Monday, Dec. 23, 1996
THE BEST THEATER OF 1996
By CONTRIBUTORS GINIA BELLAFANTE, RICHARD CORLISS, CHRISTOPHER JOHN FARLEY, PAUL GRAY, BELINDA LUSCOMBE, JOSHUA QUITTNER, RICHARD SCHICKEL, MICHAEL WALSH, STEVE WULF, RICHARD ZOGLIN
1 RENT (the musical). Even if author-composer Jonathan Larson had not died just weeks before its off-Broadway opening, Rent would have hit like a thunderclap. A rock update of La Boheme set in the age of AIDS, it brimmed with energy, lyric intelligence and streetwise spirit. If not quite another Hair (more memorable melodies would have helped), Rent brought the old-fashioned musical resoundingly into the '90s. Then it moved to Broadway, won Tonys and...(see below)
2 The Beckett Festival. For Samuel Beckett, life was a painful, poignant marking of time between the crib and the crypt. But no event this year had more artistic vitality than the New York City staging by Dublin's Gate Theatre of 19 Beckett works--from the 40-second Breath to the tour-de-force Happy Days, with the great Rosaleen Linehan buried up to her wit's end in sand and self-delusion.

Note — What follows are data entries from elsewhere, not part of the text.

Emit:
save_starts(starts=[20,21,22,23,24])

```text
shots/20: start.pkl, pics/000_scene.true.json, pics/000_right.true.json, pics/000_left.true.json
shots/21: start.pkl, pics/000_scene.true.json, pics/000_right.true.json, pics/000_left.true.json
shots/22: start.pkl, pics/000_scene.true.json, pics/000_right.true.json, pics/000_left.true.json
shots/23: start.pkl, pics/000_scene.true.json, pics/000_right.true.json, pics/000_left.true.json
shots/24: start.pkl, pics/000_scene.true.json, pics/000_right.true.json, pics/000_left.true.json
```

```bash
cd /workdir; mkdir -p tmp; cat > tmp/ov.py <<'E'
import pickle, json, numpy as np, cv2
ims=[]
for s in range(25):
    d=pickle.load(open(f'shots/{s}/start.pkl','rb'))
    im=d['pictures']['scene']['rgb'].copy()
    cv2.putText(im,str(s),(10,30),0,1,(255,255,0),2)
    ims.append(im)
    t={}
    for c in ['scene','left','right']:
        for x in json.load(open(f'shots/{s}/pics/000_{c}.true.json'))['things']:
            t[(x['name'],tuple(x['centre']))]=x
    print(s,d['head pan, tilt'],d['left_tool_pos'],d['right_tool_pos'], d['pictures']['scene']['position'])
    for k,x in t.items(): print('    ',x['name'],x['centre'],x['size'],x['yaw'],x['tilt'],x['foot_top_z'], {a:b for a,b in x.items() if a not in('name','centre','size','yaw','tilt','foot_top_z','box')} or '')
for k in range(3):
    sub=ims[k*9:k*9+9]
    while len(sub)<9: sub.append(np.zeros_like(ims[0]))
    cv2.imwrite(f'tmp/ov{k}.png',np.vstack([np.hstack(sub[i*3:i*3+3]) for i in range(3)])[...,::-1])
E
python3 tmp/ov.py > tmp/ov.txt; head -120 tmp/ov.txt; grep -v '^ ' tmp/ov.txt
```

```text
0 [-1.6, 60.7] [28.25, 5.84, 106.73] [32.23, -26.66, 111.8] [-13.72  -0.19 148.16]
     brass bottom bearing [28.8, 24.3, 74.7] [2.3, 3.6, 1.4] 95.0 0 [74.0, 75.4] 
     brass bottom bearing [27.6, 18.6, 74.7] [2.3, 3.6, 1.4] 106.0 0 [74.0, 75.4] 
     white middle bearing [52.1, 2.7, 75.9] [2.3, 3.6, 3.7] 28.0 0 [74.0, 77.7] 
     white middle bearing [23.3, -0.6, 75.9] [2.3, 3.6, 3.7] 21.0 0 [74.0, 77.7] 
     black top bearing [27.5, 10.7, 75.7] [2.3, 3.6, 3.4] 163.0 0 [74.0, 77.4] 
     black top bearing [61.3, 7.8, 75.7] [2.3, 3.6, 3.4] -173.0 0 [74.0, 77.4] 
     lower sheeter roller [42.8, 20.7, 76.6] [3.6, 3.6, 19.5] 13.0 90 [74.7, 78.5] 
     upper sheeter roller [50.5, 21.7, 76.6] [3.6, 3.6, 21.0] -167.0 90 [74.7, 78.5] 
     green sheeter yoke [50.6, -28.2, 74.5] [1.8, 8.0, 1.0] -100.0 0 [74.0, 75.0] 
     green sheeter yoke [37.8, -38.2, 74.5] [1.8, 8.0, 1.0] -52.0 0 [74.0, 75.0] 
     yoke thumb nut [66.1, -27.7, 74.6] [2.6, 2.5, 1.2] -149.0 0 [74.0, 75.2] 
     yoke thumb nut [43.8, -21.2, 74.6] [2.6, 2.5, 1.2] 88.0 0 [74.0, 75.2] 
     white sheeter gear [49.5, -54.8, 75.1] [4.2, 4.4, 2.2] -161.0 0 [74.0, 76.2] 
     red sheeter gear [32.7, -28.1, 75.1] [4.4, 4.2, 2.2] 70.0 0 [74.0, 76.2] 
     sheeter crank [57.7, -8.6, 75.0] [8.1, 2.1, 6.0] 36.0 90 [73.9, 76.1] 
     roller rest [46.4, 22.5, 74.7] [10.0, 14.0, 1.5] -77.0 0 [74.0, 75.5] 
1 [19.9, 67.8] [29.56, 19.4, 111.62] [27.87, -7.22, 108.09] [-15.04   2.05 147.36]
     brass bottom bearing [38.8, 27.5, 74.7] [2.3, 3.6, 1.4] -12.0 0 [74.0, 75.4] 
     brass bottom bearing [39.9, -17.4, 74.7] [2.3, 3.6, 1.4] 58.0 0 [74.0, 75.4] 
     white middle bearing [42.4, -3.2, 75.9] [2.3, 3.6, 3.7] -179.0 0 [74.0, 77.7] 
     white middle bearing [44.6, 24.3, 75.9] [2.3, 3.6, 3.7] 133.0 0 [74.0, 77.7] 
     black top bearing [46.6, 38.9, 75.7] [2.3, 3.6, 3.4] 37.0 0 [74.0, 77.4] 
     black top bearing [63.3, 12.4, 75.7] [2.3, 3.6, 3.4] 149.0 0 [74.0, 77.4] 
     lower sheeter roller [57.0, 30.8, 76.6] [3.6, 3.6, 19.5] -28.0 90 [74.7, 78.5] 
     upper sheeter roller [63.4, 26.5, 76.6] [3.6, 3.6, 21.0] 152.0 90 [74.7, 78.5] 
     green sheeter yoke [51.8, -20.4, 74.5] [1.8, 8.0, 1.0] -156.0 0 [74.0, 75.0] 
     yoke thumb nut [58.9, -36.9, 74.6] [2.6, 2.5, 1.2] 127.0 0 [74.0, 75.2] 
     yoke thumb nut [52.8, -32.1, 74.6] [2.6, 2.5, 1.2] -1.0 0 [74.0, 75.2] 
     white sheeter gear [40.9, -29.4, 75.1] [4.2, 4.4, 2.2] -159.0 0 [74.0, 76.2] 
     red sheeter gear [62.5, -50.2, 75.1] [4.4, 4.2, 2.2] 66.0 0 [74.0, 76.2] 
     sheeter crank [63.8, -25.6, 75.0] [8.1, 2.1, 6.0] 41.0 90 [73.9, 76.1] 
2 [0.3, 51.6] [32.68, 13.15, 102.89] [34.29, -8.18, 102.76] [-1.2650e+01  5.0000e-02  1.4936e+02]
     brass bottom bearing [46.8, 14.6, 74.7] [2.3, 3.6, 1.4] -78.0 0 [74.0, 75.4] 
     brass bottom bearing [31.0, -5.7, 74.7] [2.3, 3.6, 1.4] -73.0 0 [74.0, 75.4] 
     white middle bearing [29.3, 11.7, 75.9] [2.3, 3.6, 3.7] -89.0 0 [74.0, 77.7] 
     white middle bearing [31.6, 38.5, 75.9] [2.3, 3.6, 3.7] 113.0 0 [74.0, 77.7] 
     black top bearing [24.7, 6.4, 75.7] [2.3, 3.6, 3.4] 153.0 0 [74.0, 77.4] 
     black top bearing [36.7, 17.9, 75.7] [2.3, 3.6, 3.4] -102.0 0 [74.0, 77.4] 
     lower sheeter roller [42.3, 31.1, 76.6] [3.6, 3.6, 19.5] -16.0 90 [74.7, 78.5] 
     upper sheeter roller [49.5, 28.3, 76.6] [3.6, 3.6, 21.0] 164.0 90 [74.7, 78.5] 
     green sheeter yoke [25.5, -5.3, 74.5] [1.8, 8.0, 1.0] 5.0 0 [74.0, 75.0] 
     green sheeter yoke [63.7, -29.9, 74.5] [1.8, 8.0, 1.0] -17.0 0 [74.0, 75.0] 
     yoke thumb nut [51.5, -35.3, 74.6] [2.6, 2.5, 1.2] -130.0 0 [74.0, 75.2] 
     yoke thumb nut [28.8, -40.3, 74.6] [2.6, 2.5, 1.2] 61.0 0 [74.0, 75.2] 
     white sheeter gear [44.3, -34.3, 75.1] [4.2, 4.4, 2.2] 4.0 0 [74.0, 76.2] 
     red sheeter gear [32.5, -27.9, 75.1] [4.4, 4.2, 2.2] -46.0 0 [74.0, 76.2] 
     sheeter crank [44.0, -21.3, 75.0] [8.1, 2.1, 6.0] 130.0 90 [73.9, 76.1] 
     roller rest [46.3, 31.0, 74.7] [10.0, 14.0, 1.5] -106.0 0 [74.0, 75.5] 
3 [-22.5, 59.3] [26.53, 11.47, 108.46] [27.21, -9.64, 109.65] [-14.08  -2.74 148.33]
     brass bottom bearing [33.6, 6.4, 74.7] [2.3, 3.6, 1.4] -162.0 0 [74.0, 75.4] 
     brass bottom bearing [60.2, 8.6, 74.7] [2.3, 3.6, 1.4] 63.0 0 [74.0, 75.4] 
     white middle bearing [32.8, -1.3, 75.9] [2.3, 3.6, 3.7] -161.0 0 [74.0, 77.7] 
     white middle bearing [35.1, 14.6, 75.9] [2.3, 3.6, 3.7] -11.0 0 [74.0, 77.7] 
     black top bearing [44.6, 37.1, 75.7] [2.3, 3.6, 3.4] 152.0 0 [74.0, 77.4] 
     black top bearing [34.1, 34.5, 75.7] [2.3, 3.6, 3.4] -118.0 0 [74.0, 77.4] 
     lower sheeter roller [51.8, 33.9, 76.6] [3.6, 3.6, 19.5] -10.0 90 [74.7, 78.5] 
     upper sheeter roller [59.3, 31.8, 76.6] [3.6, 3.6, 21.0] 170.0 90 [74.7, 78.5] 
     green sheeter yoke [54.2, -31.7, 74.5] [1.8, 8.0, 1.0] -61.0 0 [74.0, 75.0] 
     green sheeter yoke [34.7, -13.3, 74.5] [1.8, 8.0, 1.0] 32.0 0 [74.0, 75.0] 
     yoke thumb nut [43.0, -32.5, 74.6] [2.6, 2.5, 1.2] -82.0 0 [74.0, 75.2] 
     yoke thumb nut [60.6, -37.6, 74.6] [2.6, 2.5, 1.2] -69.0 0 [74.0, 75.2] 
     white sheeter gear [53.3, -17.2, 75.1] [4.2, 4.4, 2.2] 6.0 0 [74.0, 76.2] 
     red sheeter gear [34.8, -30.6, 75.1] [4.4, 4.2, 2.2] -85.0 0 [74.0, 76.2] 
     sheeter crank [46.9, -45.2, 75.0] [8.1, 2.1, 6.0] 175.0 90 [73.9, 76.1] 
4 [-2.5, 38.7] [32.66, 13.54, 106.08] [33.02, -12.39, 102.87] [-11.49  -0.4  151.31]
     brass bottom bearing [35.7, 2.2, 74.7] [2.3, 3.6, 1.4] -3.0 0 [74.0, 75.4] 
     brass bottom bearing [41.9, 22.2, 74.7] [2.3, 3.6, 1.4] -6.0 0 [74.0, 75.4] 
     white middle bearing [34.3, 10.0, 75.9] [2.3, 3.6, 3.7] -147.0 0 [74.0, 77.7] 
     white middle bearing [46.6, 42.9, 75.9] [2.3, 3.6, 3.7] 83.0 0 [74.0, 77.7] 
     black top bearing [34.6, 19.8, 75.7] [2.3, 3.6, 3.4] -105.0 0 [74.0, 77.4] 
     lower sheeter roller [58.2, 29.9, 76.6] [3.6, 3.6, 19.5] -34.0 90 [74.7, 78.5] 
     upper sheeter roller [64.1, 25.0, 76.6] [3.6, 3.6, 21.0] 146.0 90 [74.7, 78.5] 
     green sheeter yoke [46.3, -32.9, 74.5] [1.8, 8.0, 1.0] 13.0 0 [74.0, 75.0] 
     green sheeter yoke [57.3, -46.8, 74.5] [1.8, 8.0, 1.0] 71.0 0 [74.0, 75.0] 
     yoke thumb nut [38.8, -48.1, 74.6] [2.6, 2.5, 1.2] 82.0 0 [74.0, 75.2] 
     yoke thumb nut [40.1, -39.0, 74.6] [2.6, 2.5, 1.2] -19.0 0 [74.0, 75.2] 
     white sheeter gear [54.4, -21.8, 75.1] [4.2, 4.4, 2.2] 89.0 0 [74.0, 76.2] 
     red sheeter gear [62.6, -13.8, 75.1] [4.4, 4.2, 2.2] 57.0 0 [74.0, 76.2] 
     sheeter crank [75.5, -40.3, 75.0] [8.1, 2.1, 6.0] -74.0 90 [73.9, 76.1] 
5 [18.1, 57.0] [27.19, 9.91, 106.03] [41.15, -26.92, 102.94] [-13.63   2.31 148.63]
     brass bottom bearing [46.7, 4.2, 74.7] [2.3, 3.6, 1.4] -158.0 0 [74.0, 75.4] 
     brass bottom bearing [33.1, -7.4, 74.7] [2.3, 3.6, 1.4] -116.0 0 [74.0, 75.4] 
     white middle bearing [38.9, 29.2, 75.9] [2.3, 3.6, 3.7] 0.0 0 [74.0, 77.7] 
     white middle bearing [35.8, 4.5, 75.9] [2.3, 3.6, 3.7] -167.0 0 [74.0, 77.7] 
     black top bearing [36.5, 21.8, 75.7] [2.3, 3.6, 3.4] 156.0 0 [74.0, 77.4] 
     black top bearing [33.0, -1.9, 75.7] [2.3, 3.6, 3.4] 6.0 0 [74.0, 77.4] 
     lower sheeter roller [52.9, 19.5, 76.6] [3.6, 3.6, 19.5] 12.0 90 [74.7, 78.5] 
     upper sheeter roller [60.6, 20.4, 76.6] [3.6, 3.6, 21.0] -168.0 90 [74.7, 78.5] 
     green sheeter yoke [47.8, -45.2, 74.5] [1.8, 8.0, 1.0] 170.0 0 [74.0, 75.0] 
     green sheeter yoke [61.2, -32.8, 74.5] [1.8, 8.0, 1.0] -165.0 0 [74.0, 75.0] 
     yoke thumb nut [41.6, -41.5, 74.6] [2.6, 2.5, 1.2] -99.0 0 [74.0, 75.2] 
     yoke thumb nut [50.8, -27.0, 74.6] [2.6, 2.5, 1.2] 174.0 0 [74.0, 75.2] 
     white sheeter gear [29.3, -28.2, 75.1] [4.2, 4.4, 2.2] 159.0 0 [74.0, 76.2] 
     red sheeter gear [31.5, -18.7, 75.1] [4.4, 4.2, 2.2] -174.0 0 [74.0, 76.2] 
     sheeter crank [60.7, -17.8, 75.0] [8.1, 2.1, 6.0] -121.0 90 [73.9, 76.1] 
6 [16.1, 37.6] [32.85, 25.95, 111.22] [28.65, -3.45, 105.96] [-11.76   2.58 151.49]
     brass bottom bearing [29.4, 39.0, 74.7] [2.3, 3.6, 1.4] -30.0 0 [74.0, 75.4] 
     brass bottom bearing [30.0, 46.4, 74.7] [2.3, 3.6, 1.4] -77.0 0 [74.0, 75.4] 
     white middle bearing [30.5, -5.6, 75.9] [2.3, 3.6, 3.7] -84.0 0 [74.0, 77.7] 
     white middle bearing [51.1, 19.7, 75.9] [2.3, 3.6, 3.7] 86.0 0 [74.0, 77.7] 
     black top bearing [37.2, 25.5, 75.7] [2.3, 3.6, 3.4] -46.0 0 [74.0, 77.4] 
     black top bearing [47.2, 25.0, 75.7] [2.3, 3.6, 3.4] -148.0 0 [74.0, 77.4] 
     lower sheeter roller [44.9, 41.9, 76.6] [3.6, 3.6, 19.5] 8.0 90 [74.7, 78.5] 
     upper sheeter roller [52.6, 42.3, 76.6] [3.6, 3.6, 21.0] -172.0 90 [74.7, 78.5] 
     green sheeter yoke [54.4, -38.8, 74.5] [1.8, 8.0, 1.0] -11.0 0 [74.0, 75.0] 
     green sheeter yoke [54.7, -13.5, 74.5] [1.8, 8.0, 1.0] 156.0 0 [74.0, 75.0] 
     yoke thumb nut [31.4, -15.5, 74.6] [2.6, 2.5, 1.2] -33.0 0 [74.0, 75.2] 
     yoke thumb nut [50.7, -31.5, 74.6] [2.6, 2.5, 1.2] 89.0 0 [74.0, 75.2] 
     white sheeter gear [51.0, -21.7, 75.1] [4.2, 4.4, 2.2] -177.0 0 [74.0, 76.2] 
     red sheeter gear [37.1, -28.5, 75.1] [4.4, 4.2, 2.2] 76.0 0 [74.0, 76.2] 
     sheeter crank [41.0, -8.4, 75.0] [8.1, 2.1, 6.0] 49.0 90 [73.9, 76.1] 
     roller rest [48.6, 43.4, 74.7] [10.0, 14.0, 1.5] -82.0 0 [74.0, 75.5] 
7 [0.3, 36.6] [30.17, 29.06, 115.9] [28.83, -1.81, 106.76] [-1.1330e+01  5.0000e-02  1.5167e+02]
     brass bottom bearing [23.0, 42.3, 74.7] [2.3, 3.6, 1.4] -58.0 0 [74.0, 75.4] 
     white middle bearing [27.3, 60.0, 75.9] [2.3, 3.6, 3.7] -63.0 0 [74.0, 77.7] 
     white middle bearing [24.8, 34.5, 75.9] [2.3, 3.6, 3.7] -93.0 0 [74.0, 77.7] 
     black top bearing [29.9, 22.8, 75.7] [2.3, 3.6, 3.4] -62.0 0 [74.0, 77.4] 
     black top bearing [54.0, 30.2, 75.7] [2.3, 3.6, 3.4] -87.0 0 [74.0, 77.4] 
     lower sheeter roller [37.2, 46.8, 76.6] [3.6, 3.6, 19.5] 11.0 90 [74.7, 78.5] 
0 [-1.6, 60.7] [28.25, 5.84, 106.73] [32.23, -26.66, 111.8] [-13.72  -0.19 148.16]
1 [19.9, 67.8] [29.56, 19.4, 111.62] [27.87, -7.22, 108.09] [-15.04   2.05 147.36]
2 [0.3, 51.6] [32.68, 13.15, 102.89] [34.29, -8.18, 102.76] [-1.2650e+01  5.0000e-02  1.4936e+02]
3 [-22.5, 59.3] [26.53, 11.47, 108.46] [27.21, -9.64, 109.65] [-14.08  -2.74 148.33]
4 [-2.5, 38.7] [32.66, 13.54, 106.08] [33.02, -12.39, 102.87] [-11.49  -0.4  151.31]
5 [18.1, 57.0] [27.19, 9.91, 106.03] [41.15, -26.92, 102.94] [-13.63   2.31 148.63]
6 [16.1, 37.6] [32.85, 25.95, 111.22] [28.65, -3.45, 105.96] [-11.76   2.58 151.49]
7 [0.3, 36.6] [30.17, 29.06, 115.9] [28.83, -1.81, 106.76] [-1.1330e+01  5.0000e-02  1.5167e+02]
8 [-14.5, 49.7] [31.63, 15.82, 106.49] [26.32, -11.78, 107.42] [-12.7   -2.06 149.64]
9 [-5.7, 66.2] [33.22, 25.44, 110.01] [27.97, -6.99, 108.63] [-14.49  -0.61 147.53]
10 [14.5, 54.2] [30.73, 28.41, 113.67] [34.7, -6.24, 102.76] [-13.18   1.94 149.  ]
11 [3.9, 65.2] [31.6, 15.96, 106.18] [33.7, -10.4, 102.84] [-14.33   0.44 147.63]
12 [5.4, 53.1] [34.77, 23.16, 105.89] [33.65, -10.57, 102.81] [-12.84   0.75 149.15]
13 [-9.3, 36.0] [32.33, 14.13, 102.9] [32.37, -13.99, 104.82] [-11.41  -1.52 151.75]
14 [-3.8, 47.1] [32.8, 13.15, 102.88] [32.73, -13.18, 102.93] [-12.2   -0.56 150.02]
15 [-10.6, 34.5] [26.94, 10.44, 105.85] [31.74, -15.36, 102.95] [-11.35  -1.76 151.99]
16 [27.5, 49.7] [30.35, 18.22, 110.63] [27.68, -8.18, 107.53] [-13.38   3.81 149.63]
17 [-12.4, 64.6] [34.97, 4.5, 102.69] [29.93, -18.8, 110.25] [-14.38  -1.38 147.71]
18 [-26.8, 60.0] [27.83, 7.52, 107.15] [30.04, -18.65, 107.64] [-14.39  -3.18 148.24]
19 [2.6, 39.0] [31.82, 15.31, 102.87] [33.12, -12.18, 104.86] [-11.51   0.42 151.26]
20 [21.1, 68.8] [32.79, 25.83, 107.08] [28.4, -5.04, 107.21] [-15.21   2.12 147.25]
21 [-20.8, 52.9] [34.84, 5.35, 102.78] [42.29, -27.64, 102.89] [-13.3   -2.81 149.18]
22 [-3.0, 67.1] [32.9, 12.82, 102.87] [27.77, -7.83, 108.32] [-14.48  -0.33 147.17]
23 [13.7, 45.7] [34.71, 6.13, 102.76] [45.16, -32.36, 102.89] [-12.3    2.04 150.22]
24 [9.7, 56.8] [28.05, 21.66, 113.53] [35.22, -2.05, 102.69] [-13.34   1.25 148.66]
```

3 Chicago. Bob Fosse's cynical 1975 musical about crime and celebrity in the pre-O.J. era was rediscovered in a sleek, spare and smashing Broadway revival. Ann Reinking, who stars as 1920s murderer Roxie Hart, choreographed the show in Fosse's slithery style, which is a glorious reminder of a whole lost vocabulary of Broadway dance. And Bebe Neuwirth, a tarty treat as Roxie's jailhouse rival, proves she has mastered the grammar.
4 By Jeeves. Andrew Lloyd Webber and Alan Ayckbourn collaborated 20 years ago on this musical about P.G. Wodehouse's unflappable butler, which was a London flop. Now, with a new book and a freshened-up score, it's back at Connecticut's Goodspeed-at-Chester theater in a charming production directed by Ayckbourn. The teacup wit and inventive, less-is-much-more staging would never survive a trip to Broadway, but resident theaters across the country should have a ball with it.
5 Venus. The true story of a 19th century Hottentot woman shipped from Africa to England and displayed as a freak was turned into a chilly but gripping play by Suzan-Lori Parks. The social commentary was kept at arm's length by her neo-Brechtian stylization; director Richard Foreman's deep-space staging (at New York City's Public Theater) made it haunting.
6 A Delicate Balance. A suburban couple are paid a visit by friends who don't want to leave. Edward Albee's play may have seemed elusive back in the 1960s. But reincarnated by a fine cast (George Grizzard, Rosemary Harris), it proves to be one of the author's most poetic and vivid depictions of the dark at the bottom of the stairs.
7 Buried Child. Sam Shepard's work has been overpraised so often that this Broadway revival of his 1978 play about a psychotically dysfunctional family was a startling discovery. In Gary Sinise's high-energy staging, Shepard seems more focused, his sense of black comedy more sure, than ever before or since.
8 Randy Newman's Faust. The Lord (Ken Page) and the devil (David Garrison) face off once again, this time singing Newman's wonderfully tuneful score. In its second stage incarnation, at Chicago's Goodman Theatre, the musical still has book problems (despite help from David Mamet), and could use some Broadway-class choreography, but it's great fun.
9 One Flea Spare. In this year's festival of new plays at the Actors Theatre of Louisville, Naomi Wallace's drama of life and lust during the 1665 London plague was the most ambitious, affecting, memorable. Wallace has a luxuriously poetic turn of mind and a gift for locating the heart of people on the brink of epiphany or despair.
10 Bring in 'Da Noise, Bring in 'Da Funk. The black experience in America as interpreted by the tapping, stomping feet of Savion Glover and company. The sketches--on how hard it is to hail a cab in Manhattan, or be a black dancing star in 1930s Hollywood--are satirically on target, and the dancers perform with demon drive. What a year for musicals!